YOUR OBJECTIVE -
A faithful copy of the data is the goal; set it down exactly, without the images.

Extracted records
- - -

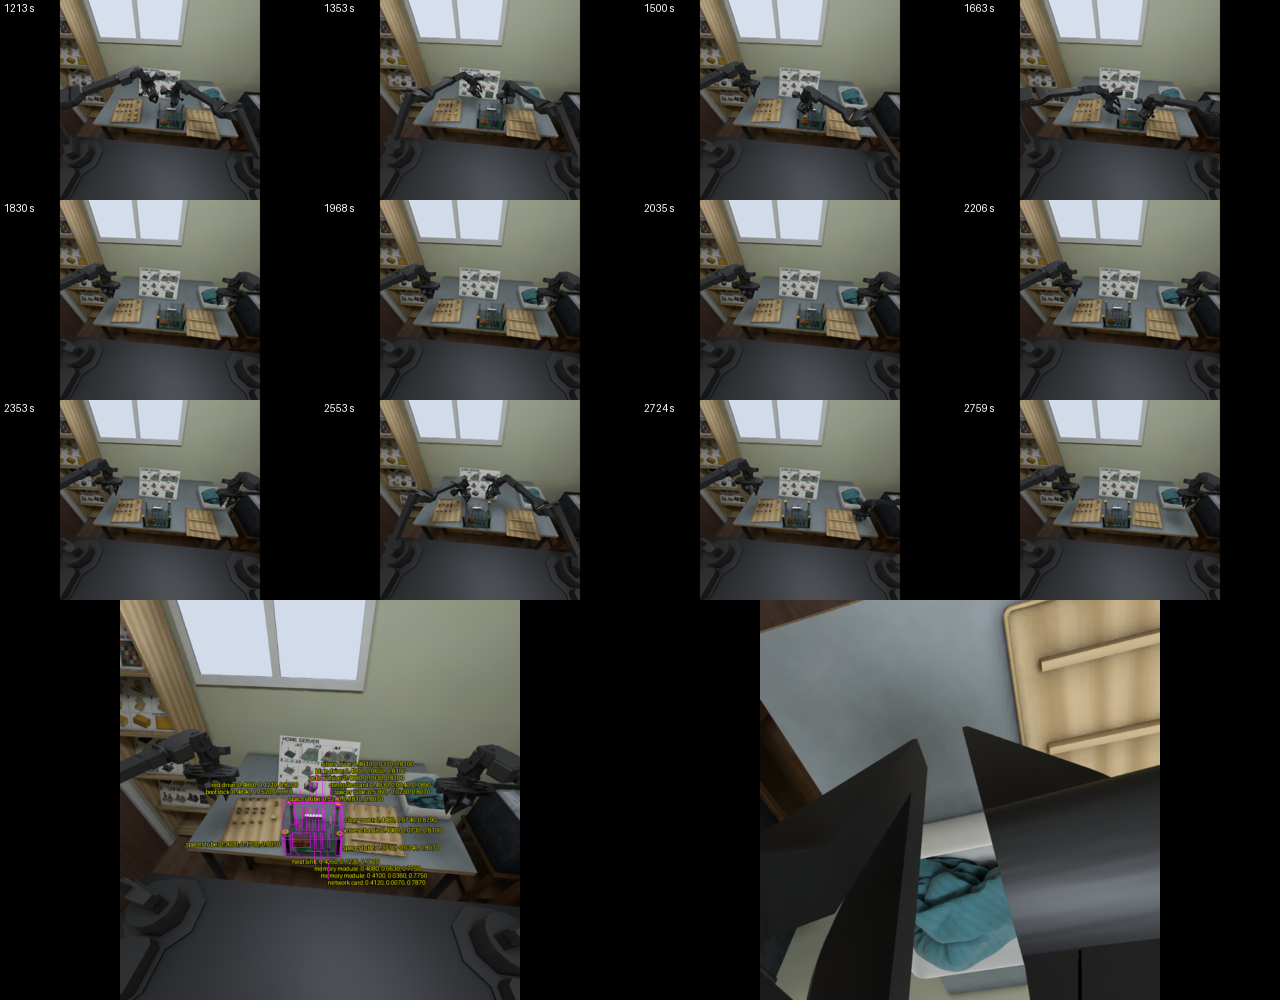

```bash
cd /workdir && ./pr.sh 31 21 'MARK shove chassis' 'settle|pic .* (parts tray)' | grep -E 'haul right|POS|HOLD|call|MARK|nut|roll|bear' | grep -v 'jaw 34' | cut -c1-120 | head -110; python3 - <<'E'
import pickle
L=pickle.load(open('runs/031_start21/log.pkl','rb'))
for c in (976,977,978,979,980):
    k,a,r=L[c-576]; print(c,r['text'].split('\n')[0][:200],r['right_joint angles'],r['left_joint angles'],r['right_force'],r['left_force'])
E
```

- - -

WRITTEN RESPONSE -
```bash
cd /workdir && ./pr.sh 31 21 'MARK shove chassis' 'settle|pic .* (parts tray)' | grep -E 'haul right|POS|HOLD|call|MARK|nut|roll|bear' | grep -v 'jaw 34' | cut -c1-120 | head -110; python3 - <<'E'
import pickle
L=pickle.load(open('runs/031_start21/log.pkl','rb'))
for c in (976,977,978,979,980):
    k,a,r=L[c-576]; print(c,r['text'].split('\n')[0][:200],r['right_joint angles'],r['left_joint angles'],r['right_force'],r['left_force'])
E
```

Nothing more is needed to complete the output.